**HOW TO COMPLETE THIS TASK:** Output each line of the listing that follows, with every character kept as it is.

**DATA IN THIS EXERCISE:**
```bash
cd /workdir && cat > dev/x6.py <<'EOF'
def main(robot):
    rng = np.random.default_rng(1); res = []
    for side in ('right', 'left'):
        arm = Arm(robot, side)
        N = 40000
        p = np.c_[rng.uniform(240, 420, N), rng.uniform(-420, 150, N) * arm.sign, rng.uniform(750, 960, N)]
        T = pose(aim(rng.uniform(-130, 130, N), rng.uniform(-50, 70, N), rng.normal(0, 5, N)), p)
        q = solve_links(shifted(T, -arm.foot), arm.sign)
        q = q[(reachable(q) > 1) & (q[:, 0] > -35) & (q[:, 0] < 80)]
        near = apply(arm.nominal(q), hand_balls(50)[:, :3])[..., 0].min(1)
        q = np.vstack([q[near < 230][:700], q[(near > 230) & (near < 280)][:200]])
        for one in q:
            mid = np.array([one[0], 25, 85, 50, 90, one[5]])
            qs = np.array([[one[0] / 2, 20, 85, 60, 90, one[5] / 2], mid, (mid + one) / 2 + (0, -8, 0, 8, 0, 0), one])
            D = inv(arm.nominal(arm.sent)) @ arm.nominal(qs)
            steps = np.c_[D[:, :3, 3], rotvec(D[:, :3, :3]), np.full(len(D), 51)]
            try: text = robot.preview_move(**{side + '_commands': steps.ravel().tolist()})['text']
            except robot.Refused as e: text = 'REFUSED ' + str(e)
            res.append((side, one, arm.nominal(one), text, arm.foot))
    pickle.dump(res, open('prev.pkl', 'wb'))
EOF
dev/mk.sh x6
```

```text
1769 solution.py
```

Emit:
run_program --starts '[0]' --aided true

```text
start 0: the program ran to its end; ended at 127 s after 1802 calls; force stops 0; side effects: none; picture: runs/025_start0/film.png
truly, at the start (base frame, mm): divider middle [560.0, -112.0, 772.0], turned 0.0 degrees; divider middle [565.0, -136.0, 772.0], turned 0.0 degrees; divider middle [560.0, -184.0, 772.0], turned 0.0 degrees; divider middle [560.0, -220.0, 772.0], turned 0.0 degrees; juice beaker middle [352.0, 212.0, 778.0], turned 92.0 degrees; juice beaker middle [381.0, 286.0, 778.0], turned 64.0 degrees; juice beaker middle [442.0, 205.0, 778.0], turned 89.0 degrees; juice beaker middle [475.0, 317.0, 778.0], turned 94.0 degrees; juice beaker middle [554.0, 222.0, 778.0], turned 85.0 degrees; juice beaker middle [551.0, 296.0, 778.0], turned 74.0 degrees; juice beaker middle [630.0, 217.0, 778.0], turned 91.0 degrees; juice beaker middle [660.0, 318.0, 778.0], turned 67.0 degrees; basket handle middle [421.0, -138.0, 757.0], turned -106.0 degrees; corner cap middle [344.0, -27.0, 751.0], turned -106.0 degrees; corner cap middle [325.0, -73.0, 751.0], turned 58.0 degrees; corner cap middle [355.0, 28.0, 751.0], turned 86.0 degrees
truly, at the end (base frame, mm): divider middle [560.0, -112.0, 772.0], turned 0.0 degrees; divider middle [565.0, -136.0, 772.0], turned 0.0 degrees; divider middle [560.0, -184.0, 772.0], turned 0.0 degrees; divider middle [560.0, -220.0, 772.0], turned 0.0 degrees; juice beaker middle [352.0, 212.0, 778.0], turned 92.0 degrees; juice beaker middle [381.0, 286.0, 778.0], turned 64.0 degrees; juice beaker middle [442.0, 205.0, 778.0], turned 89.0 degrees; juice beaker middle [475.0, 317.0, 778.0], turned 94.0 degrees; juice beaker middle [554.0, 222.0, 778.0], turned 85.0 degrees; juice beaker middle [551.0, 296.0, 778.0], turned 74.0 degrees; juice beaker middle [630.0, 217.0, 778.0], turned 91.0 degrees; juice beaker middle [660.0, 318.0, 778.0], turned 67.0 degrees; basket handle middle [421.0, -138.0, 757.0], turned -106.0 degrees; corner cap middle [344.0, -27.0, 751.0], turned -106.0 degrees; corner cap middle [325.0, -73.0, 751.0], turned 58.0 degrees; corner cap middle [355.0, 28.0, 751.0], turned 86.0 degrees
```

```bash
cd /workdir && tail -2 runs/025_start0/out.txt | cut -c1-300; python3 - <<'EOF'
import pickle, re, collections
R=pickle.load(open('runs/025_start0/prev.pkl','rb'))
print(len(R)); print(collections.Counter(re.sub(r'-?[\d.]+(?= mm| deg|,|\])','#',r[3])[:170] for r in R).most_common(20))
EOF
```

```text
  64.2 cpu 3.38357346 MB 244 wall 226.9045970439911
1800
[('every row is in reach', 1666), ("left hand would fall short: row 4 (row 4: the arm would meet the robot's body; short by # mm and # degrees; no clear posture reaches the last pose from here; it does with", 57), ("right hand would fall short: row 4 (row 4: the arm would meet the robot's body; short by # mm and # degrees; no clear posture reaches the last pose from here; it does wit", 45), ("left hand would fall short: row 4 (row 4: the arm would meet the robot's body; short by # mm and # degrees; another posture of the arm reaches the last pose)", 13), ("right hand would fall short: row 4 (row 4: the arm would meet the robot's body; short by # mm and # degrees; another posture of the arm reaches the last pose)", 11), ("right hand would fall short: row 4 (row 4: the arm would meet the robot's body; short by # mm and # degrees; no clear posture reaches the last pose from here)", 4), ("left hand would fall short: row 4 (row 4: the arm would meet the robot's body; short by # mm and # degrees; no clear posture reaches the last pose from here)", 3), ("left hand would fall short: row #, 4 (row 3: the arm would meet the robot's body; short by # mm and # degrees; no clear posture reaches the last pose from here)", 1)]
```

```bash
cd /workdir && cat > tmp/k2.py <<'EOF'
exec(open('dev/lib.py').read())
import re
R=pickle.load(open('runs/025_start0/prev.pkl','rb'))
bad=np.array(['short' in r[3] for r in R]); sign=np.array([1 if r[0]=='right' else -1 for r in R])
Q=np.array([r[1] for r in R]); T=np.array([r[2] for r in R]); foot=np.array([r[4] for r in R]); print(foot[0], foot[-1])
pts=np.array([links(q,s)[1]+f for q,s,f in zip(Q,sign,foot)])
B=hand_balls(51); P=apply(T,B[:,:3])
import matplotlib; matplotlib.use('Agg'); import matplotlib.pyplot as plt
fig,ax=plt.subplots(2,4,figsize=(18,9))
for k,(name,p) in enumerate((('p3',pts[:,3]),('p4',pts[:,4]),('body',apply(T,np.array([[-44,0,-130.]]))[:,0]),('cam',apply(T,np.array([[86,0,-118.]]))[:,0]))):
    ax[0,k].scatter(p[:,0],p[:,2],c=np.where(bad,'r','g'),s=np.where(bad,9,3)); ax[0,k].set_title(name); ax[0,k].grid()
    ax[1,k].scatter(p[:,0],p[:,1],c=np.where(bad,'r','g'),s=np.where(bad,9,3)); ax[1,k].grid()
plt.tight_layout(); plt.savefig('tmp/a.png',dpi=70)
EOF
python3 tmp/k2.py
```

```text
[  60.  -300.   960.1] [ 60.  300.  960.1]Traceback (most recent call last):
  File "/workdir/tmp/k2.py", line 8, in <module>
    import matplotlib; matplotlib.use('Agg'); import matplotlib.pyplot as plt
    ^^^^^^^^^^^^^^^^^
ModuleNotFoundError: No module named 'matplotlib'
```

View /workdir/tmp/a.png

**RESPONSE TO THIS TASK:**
```bash
cd /workdir && cat > dev/x6.py <<'EOF'
def main(robot):
    rng = np.random.default_rng(1); res = []
    for side in ('right', 'left'):
        arm = Arm(robot, side)
        N = 40000
        p = np.c_[rng.uniform(240, 420, N), rng.uniform(-420, 150, N) * arm.sign, rng.uniform(750, 960, N)]
        T = pose(aim(rng.uniform(-130, 130, N), rng.uniform(-50, 70, N), rng.normal(0, 5, N)), p)
        q = solve_links(shifted(T, -arm.foot), arm.sign)
        q = q[(reachable(q) > 1) & (q[:, 0] > -35) & (q[:, 0] < 80)]
        near = apply(arm.nominal(q), hand_balls(50)[:, :3])[..., 0].min(1)
        q = np.vstack([q[near < 230][:700], q[(near > 230) & (near < 280)][:200]])
        for one in q:
            mid = np.array([one[0], 25, 85, 50, 90, one[5]])
            qs = np.array([[one[0] / 2, 20, 85, 60, 90, one[5] / 2], mid, (mid + one) / 2 + (0, -8, 0, 8, 0, 0), one])
            D = inv(arm.nominal(arm.sent)) @ arm.nominal(qs)
            steps = np.c_[D[:, :3, 3], rotvec(D[:, :3, :3]), np.full(len(D), 51)]
            try: text = robot.preview_move(**{side + '_commands': steps.ravel().tolist()})['text']
            except robot.Refused as e: text = 'REFUSED ' + str(e)
            res.append((side, one, arm.nominal(one), text, arm.foot))
    pickle.dump(res, open('prev.pkl', 'wb'))
EOF
dev/mk.sh x6
```

```text
1769 solution.py
```

Emit:
run_program --starts '[0]' --aided true

```text
start 0: the program ran to its end; ended at 127 s after 1802 calls; force stops 0; side effects: none; picture: runs/025_start0/film.png
truly, at the start (base frame, mm): divider middle [560.0, -112.0, 772.0], turned 0.0 degrees; divider middle [565.0, -136.0, 772.0], turned 0.0 degrees; divider middle [560.0, -184.0, 772.0], turned 0.0 degrees; divider middle [560.0, -220.0, 772.0], turned 0.0 degrees; juice beaker middle [352.0, 212.0, 778.0], turned 92.0 degrees; juice beaker middle [381.0, 286.0, 778.0], turned 64.0 degrees; juice beaker middle [442.0, 205.0, 778.0], turned 89.0 degrees; juice beaker middle [475.0, 317.0, 778.0], turned 94.0 degrees; juice beaker middle [554.0, 222.0, 778.0], turned 85.0 degrees; juice beaker middle [551.0, 296.0, 778.0], turned 74.0 degrees; juice beaker middle [630.0, 217.0, 778.0], turned 91.0 degrees; juice beaker middle [660.0, 318.0, 778.0], turned 67.0 degrees; basket handle middle [421.0, -138.0, 757.0], turned -106.0 degrees; corner cap middle [344.0, -27.0, 751.0], turned -106.0 degrees; corner cap middle [325.0, -73.0, 751.0], turned 58.0 degrees; corner cap middle [355.0, 28.0, 751.0], turned 86.0 degrees
truly, at the end (base frame, mm): divider middle [560.0, -112.0, 772.0], turned 0.0 degrees; divider middle [565.0, -136.0, 772.0], turned 0.0 degrees; divider middle [560.0, -184.0, 772.0], turned 0.0 degrees; divider middle [560.0, -220.0, 772.0], turned 0.0 degrees; juice beaker middle [352.0, 212.0, 778.0], turned 92.0 degrees; juice beaker middle [381.0, 286.0, 778.0], turned 64.0 degrees; juice beaker middle [442.0, 205.0, 778.0], turned 89.0 degrees; juice beaker middle [475.0, 317.0, 778.0], turned 94.0 degrees; juice beaker middle [554.0, 222.0, 778.0], turned 85.0 degrees; juice beaker middle [551.0, 296.0, 778.0], turned 74.0 degrees; juice beaker middle [630.0, 217.0, 778.0], turned 91.0 degrees; juice beaker middle [660.0, 318.0, 778.0], turned 67.0 degrees; basket handle middle [421.0, -138.0, 757.0], turned -106.0 degrees; corner cap middle [344.0, -27.0, 751.0], turned -106.0 degrees; corner cap middle [325.0, -73.0, 751.0], turned 58.0 degrees; corner cap middle [355.0, 28.0, 751.0], turned 86.0 degrees
```

```bash
cd /workdir && tail -2 runs/025_start0/out.txt | cut -c1-300; python3 - <<'EOF'
import pickle, re, collections
R=pickle.load(open('runs/025_start0/prev.pkl','rb'))
print(len(R)); print(collections.Counter(re.sub(r'-?[\d.]+(?= mm| deg|,|\])','#',r[3])[:170] for r in R).most_common(20))
EOF
```

```text
  64.2 cpu 3.38357346 MB 244 wall 226.9045970439911
1800
[('every row is in reach', 1666), ("left hand would fall short: row 4 (row 4: the arm would meet the robot's body; short by # mm and # degrees; no clear posture reaches the last pose from here; it does with", 57), ("right hand would fall short: row 4 (row 4: the arm would meet the robot's body; short by # mm and # degrees; no clear posture reaches the last pose from here; it does wit", 45), ("left hand would fall short: row 4 (row 4: the arm would meet the robot's body; short by # mm and # degrees; another posture of the arm reaches the last pose)", 13), ("right hand would fall short: row 4 (row 4: the arm would meet the robot's body; short by # mm and # degrees; another posture of the arm reaches the last pose)", 11), ("right hand would fall short: row 4 (row 4: the arm would meet the robot's body; short by # mm and # degrees; no clear posture reaches the last pose from here)", 4), ("left hand would fall short: row 4 (row 4: the arm would meet the robot's body; short by # mm and # degrees; no clear posture reaches the last pose from here)", 3), ("left hand would fall short: row #, 4 (row 3: the arm would meet the robot's body; short by # mm and # degrees; no clear posture reaches the last pose from here)", 1)]
```

```bash
cd /workdir && cat > tmp/k2.py <<'EOF'
exec(open('dev/lib.py').read())
import re
R=pickle.load(open('runs/025_start0/prev.pkl','rb'))
bad=np.array(['short' in r[3] for r in R]); sign=np.array([1 if r[0]=='right' else -1 for r in R])
Q=np.array([r[1] for r in R]); T=np.array([r[2] for r in R]); foot=np.array([r[4] for r in R]); print(foot[0], foot[-1])
pts=np.array([links(q,s)[1]+f for q,s,f in zip(Q,sign,foot)])
B=hand_balls(51); P=apply(T,B[:,:3])
import matplotlib; matplotlib.use('Agg'); import matplotlib.pyplot as plt
fig,ax=plt.subplots(2,4,figsize=(18,9))
for k,(name,p) in enumerate((('p3',pts[:,3]),('p4',pts[:,4]),('body',apply(T,np.array([[-44,0,-130.]]))[:,0]),('cam',apply(T,np.array([[86,0,-118.]]))[:,0]))):
    ax[0,k].scatter(p[:,0],p[:,2],c=np.where(bad,'r','g'),s=np.where(bad,9,3)); ax[0,k].set_title(name); ax[0,k].grid()
    ax[1,k].scatter(p[:,0],p[:,1],c=np.where(bad,'r','g'),s=np.where(bad,9,3)); ax[1,k].grid()
plt.tight_layout(); plt.savefig('tmp/a.png',dpi=70)
EOF
python3 tmp/k2.py
```

```text
[  60.  -300.   960.1] [ 60.  300.  960.1]Traceback (most recent call last):
  File "/workdir/tmp/k2.py", line 8, in <module>
    import matplotlib; matplotlib.use('Agg'); import matplotlib.pyplot as plt
    ^^^^^^^^^^^^^^^^^
ModuleNotFoundError: No module named 'matplotlib'
```

View /workdir/tmp/a.png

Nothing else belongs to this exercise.